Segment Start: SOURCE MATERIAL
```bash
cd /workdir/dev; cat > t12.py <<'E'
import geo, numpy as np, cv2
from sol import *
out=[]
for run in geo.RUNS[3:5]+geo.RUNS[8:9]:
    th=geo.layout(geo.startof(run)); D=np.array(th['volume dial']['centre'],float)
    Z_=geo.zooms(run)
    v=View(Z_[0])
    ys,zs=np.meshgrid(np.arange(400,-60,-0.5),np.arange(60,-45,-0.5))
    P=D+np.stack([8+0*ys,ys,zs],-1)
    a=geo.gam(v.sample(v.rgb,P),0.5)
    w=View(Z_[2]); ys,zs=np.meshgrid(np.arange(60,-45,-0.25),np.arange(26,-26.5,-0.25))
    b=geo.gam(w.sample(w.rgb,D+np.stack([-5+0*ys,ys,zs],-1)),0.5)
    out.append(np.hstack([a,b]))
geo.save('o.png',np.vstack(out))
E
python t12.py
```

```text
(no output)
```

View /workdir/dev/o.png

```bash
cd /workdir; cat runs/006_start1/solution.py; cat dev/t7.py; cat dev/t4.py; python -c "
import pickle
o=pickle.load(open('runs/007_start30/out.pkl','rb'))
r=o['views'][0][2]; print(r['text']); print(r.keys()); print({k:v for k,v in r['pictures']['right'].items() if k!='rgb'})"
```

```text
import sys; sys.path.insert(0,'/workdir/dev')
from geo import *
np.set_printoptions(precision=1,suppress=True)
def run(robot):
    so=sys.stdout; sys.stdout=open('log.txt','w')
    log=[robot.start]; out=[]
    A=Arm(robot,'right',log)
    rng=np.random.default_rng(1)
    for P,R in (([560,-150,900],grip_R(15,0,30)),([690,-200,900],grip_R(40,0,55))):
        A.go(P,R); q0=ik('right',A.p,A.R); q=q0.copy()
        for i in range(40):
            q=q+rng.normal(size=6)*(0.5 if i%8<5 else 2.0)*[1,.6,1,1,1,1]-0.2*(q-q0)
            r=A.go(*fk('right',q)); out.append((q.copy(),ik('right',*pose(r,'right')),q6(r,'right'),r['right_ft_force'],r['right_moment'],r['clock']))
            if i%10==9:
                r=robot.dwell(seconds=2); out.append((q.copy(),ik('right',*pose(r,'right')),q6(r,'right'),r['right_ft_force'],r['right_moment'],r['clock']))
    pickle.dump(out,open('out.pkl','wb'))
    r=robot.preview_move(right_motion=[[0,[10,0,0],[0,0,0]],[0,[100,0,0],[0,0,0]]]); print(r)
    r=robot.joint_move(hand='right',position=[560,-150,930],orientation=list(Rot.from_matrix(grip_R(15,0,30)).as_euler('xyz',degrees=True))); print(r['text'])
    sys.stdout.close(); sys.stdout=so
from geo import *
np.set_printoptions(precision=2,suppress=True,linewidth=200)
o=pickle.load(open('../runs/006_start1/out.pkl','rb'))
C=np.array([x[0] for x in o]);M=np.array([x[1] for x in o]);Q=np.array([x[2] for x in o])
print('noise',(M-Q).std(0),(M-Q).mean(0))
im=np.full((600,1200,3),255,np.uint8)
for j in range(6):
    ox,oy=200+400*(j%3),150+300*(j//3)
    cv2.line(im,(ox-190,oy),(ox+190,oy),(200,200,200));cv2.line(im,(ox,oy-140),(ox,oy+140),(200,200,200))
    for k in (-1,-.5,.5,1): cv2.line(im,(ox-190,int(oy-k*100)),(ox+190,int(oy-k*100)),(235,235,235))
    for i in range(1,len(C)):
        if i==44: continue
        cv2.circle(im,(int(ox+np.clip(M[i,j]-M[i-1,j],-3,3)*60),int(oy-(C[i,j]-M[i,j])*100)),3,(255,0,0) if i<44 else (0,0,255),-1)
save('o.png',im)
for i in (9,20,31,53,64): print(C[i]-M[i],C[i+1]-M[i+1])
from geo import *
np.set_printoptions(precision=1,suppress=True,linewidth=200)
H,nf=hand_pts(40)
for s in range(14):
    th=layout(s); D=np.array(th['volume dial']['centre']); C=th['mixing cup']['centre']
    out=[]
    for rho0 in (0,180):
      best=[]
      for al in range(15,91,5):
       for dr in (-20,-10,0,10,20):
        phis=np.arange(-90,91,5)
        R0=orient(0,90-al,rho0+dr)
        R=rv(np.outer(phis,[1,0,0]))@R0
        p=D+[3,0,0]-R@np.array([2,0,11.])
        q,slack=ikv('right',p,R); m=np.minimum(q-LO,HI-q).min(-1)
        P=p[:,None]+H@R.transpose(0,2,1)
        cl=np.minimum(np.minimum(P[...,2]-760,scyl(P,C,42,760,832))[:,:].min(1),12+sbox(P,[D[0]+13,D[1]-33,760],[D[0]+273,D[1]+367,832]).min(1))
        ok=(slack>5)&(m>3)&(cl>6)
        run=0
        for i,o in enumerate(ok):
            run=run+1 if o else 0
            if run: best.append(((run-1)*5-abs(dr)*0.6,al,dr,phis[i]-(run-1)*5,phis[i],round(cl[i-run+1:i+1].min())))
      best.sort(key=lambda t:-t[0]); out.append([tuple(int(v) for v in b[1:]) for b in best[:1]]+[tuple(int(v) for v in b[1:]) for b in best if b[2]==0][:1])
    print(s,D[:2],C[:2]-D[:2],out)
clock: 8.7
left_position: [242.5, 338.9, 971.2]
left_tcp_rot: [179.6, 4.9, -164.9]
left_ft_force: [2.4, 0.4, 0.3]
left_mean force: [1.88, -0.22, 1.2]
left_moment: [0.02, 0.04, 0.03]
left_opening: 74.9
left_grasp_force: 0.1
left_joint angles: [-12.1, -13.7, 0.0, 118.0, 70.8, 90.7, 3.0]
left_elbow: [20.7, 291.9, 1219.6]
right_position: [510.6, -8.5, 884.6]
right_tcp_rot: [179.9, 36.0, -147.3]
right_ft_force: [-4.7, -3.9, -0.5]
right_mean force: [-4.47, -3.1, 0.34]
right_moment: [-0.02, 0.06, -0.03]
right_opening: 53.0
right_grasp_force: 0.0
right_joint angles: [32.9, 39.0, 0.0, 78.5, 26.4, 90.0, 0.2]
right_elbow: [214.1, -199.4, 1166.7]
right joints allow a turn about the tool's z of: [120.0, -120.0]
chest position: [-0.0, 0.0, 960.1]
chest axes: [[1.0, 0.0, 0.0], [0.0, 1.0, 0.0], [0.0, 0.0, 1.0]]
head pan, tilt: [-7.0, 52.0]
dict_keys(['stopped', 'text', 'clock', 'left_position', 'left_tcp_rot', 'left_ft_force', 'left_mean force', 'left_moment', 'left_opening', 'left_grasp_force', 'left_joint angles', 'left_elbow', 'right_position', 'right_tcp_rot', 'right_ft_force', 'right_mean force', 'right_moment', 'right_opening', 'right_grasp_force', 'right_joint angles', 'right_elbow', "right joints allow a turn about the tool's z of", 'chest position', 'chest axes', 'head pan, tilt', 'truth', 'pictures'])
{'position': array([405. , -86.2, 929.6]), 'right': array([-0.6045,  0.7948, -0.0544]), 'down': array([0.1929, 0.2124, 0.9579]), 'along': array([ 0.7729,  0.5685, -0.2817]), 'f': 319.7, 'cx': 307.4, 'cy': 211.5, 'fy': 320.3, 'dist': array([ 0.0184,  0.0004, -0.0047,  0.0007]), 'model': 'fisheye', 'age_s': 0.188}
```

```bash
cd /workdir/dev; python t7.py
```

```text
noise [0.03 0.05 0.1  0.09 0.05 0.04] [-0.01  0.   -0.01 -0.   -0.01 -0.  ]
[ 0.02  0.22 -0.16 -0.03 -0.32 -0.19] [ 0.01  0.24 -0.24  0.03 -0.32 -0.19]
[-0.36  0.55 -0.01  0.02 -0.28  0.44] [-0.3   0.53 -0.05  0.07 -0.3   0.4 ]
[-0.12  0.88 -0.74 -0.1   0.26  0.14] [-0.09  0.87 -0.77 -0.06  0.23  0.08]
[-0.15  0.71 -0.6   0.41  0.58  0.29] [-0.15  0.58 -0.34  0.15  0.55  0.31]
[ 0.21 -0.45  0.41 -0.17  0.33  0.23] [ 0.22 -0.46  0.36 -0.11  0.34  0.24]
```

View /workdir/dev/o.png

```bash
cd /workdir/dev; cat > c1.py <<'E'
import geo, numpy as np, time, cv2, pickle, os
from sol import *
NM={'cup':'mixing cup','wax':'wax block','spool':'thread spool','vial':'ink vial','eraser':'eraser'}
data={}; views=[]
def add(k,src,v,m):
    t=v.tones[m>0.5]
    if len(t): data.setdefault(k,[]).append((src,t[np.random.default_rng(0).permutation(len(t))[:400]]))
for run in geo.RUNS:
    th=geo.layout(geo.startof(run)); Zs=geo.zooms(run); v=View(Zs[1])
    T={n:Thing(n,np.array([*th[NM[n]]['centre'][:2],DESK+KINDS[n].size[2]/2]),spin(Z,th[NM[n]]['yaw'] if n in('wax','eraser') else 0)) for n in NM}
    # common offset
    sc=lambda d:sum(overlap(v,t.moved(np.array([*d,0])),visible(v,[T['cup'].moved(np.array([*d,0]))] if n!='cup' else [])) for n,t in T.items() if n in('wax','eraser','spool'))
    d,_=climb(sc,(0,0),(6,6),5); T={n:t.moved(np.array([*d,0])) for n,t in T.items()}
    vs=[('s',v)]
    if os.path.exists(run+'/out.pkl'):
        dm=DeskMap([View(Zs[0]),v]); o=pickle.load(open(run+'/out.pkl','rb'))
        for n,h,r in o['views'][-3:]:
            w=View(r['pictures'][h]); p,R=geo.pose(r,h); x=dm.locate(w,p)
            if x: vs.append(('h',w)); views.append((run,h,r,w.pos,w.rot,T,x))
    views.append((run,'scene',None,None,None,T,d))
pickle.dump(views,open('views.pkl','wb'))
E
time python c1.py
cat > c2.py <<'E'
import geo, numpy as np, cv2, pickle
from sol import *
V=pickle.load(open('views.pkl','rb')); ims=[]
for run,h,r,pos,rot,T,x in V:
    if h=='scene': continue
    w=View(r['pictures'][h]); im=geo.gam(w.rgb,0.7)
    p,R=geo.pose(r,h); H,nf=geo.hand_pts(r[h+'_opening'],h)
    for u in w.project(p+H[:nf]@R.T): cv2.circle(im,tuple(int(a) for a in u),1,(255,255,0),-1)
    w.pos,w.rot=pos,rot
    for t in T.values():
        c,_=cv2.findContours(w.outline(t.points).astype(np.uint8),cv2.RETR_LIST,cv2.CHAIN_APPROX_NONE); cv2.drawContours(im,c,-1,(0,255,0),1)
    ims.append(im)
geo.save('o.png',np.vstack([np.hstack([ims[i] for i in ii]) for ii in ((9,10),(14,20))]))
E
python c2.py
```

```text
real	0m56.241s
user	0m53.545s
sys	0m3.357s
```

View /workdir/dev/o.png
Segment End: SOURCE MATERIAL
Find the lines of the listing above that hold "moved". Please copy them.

    sc=lambda d:sum(overlap(v,t.moved(np.array([*d,0])),visible(v,[T['cup'].moved(np.array([*d,0]))] if n!='cup' else [])) for n,t in T.items() if n in('wax','eraser','spool'))
    d,_=climb(sc,(0,0),(6,6),5); T={n:t.moved(np.array([*d,0])) for n,t in T.items()}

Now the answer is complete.